Experimental Investigation and Thermodynamic Modeling of Zn+2 and Ni+2 Extraction from Zn Plant Residue using D2EHPA

Zinc plant filter cake contains valuable metals that can be reused as a source for obtaining these metals. This study  describes an experimental two stage study on the extraction of zinc and nickel from waste zinc filter cake which includes acid leaching of zinc filter cake followed by organic phase aided extraction of metals from the leaching solution.
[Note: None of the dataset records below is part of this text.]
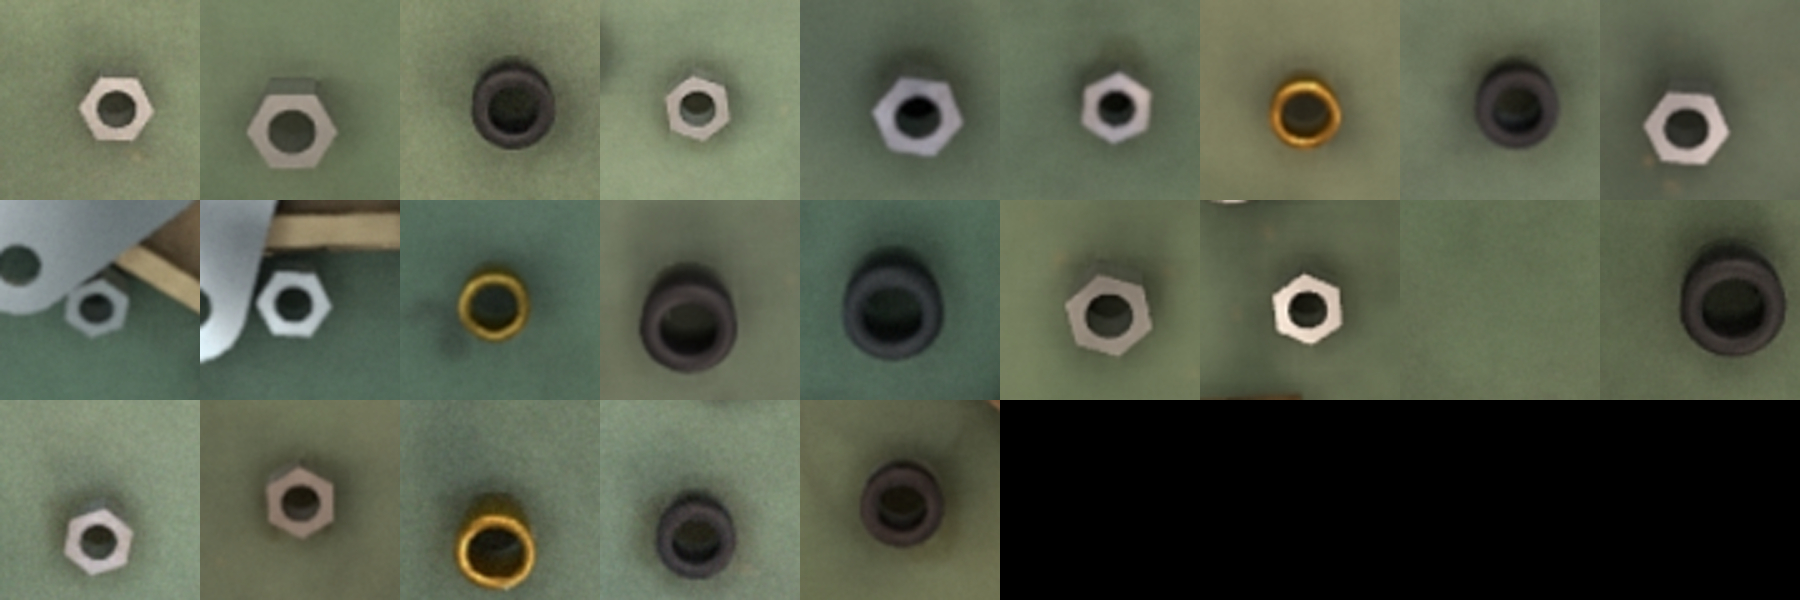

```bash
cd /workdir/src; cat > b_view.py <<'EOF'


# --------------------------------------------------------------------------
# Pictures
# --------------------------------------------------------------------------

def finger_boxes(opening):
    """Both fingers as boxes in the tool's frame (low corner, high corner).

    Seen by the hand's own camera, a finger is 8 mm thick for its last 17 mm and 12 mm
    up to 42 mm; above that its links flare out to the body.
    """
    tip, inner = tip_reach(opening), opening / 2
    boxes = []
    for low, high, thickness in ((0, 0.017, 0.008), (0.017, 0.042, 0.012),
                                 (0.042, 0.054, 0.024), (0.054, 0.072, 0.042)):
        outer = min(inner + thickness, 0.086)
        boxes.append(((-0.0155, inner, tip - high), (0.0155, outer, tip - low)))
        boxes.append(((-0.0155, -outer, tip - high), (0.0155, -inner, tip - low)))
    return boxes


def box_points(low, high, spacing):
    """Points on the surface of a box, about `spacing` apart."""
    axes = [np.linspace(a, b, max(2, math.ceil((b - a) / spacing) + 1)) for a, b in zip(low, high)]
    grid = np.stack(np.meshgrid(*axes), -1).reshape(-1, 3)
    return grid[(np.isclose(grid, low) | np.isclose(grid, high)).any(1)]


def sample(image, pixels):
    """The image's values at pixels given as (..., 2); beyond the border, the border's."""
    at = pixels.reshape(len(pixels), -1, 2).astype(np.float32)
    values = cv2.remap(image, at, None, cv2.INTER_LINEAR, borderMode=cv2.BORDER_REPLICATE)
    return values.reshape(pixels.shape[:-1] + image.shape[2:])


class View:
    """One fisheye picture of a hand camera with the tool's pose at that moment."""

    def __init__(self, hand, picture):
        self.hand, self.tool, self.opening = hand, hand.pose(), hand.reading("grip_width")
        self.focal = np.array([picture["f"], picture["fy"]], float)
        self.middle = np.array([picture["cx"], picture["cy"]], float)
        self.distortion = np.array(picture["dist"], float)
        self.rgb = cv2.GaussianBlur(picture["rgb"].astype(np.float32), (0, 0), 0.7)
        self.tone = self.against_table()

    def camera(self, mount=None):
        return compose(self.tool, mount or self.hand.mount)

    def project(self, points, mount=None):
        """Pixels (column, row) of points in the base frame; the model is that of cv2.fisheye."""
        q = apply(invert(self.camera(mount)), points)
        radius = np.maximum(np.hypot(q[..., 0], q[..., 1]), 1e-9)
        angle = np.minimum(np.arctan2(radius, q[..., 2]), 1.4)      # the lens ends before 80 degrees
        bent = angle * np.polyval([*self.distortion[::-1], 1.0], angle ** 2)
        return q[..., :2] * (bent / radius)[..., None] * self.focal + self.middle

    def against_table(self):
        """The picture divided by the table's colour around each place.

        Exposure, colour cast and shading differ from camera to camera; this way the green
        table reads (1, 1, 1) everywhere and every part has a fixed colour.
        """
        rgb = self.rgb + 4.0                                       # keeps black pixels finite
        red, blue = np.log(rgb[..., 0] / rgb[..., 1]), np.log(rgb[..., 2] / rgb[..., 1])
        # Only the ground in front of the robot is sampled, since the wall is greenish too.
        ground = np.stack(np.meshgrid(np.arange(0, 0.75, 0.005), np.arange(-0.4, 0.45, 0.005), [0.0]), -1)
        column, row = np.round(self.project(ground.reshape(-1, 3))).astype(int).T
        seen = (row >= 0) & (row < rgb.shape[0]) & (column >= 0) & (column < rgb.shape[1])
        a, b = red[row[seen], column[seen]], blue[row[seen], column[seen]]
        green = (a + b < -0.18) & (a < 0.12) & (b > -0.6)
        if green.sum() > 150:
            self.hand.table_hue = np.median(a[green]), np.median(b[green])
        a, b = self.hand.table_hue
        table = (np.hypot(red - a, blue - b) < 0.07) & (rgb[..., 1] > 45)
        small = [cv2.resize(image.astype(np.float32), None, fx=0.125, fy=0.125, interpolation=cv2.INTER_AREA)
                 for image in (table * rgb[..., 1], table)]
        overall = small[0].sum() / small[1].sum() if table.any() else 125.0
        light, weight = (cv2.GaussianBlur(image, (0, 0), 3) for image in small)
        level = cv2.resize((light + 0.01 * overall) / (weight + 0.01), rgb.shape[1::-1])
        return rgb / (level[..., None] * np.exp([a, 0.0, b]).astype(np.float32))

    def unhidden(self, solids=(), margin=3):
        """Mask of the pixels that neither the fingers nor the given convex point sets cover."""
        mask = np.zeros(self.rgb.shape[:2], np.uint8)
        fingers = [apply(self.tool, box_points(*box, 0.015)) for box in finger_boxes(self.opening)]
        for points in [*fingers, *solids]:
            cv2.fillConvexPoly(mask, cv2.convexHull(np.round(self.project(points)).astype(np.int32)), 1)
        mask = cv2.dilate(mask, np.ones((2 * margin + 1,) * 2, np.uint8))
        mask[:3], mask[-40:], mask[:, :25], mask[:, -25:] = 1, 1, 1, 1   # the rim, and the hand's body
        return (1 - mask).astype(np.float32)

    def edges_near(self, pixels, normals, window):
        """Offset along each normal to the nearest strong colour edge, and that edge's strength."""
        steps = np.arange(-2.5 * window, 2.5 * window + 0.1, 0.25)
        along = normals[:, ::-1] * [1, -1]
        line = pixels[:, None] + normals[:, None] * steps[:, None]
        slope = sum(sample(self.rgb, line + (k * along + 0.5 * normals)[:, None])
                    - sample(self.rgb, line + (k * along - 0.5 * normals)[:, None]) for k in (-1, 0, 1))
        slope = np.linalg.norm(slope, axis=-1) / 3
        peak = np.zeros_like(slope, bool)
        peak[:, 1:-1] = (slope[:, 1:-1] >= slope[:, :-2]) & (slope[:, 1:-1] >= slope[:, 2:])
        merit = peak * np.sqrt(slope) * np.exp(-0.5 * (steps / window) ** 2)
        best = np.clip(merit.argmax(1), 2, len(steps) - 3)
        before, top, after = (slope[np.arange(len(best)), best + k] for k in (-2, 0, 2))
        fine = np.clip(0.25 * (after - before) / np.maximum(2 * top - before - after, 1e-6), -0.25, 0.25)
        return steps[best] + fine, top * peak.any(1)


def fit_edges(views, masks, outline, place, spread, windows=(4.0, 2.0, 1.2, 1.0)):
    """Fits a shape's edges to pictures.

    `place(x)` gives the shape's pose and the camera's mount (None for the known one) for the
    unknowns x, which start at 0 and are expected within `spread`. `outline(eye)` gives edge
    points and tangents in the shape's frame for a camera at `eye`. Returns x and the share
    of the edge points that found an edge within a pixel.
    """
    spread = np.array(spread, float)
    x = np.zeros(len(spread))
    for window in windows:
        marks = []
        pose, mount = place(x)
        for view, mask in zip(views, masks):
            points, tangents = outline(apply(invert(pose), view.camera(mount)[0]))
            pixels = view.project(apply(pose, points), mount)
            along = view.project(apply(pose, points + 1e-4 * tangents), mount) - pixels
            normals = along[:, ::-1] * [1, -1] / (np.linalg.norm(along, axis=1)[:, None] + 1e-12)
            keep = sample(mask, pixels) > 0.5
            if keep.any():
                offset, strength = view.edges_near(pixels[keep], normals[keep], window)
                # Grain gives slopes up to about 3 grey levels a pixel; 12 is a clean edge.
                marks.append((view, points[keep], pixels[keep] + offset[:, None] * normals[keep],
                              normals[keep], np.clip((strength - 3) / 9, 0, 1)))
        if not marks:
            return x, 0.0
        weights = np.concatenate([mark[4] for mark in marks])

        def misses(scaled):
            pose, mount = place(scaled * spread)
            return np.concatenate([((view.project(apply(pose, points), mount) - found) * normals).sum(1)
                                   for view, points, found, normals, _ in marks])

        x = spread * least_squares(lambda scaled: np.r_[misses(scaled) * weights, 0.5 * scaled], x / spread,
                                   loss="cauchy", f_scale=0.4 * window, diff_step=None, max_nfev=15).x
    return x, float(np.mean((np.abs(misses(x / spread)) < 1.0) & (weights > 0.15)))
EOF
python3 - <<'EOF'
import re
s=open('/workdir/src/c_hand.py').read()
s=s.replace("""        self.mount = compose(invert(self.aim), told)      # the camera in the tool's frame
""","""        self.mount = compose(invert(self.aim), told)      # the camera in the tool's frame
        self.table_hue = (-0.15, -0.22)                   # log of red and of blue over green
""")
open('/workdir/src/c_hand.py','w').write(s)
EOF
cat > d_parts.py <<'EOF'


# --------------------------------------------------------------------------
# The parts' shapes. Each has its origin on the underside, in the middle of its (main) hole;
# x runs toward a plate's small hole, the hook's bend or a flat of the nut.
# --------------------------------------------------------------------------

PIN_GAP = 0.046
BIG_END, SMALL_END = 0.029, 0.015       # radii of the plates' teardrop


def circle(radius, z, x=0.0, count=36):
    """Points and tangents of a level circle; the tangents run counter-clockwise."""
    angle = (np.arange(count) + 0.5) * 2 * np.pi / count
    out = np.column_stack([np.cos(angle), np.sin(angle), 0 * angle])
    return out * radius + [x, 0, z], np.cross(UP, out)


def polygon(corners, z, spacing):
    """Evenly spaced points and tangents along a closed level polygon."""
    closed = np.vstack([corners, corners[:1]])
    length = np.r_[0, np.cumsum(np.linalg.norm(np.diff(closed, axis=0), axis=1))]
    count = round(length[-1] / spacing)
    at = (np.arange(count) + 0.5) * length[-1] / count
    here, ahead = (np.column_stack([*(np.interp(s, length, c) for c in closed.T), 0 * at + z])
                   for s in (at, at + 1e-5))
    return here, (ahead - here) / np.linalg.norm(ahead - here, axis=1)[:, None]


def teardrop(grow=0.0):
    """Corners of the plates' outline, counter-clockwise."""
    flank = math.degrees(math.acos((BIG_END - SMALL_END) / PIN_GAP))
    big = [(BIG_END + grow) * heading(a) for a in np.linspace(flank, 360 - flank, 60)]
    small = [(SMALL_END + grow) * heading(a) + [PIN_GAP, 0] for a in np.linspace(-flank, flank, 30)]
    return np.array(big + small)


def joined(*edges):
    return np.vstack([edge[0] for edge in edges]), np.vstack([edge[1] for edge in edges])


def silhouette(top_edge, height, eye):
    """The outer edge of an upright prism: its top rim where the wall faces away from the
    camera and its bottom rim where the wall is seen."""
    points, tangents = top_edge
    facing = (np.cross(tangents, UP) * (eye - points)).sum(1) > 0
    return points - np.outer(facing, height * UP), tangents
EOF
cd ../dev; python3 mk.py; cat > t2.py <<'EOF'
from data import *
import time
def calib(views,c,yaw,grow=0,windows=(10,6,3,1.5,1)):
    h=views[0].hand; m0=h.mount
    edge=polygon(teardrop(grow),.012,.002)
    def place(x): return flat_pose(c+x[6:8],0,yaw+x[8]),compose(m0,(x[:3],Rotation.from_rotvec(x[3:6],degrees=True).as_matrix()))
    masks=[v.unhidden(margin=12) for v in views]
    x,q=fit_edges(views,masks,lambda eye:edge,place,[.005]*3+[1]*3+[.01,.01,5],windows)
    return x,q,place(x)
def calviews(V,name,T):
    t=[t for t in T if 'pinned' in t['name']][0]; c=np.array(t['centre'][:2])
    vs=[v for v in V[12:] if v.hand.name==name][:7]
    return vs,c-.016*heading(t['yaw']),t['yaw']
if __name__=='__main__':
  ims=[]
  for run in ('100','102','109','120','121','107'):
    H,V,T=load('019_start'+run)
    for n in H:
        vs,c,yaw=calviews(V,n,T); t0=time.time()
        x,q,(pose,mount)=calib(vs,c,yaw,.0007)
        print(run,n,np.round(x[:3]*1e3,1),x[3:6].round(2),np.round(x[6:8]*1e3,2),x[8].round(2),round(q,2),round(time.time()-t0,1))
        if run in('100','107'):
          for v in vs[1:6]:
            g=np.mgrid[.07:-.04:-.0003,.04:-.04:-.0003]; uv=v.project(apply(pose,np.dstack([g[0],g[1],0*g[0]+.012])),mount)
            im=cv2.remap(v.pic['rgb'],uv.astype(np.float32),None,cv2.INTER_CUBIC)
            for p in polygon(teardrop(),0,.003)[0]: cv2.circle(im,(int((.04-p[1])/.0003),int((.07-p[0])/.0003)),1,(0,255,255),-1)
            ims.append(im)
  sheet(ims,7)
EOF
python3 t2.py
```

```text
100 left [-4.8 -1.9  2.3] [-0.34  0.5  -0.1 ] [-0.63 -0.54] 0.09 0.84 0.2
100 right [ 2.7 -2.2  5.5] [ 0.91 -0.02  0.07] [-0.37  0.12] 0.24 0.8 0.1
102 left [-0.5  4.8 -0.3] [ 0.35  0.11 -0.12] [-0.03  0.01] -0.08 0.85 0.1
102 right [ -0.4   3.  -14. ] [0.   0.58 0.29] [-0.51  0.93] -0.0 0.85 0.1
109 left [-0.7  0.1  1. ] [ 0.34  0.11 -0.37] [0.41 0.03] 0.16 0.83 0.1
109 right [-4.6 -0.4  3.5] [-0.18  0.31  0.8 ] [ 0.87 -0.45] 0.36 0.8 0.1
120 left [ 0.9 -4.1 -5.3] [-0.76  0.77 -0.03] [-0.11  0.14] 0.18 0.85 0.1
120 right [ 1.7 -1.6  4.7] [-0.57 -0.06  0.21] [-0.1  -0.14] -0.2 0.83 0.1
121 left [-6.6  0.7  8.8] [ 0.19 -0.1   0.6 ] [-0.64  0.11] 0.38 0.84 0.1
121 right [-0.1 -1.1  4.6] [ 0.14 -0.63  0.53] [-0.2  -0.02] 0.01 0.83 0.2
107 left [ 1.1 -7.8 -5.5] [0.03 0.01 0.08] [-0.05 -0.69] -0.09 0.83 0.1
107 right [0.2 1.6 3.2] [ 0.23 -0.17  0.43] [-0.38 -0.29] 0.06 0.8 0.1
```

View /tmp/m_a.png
To determine the optimum leaching condition a comprehensive study of the recovery of chemical elements from spent plant residues was experimentally studied at different levels of acid concentrations at different temperatures while measuring chemical elements concentration with respect to time. Experimental results showed that 99% recovery of Ni2+, Zn2+ and 89% recovery of Pb2+ can be achieved at following optimum conditions: 2M nitric acid, T= 358.15 K after 1.5 h of acid leaching at S/L=1/10. Then, the extraction of Zn2+, Ni2+, and Pb2+ was carried out by di-(2-ethylhexyl) phosphoric acid (D2EHPA) that was diluted with kerosene in equal phase ratio and the effect of extractant concentration and pH was studied at T = 298.15 K. Results showed that an increase in pH and extractant concentration can greatly increase zinc and nickel extraction to a maximum achievable amount of 95% and 90 % for Zn2+ and Ni2+, respectively by 25 (v/v%) D2EHPA at pH = 5.5 and organic to aqueous phase ratio (O/A) = 1/1. For modeling of equilibrium concentrations in organic and aqueous phases and activity coefficients calculation, Electrolyte-UNIQUAC-NRF, UNIQUAC-NRF, NRTL and NRTL-based local composition models were used. After that, adjusted parameters were successfully used for calculation of the equilibrium constant of the unknown parameters and the extraction reaction. The obtained results of thermodynamic modeling were in well agreement with the experimental data.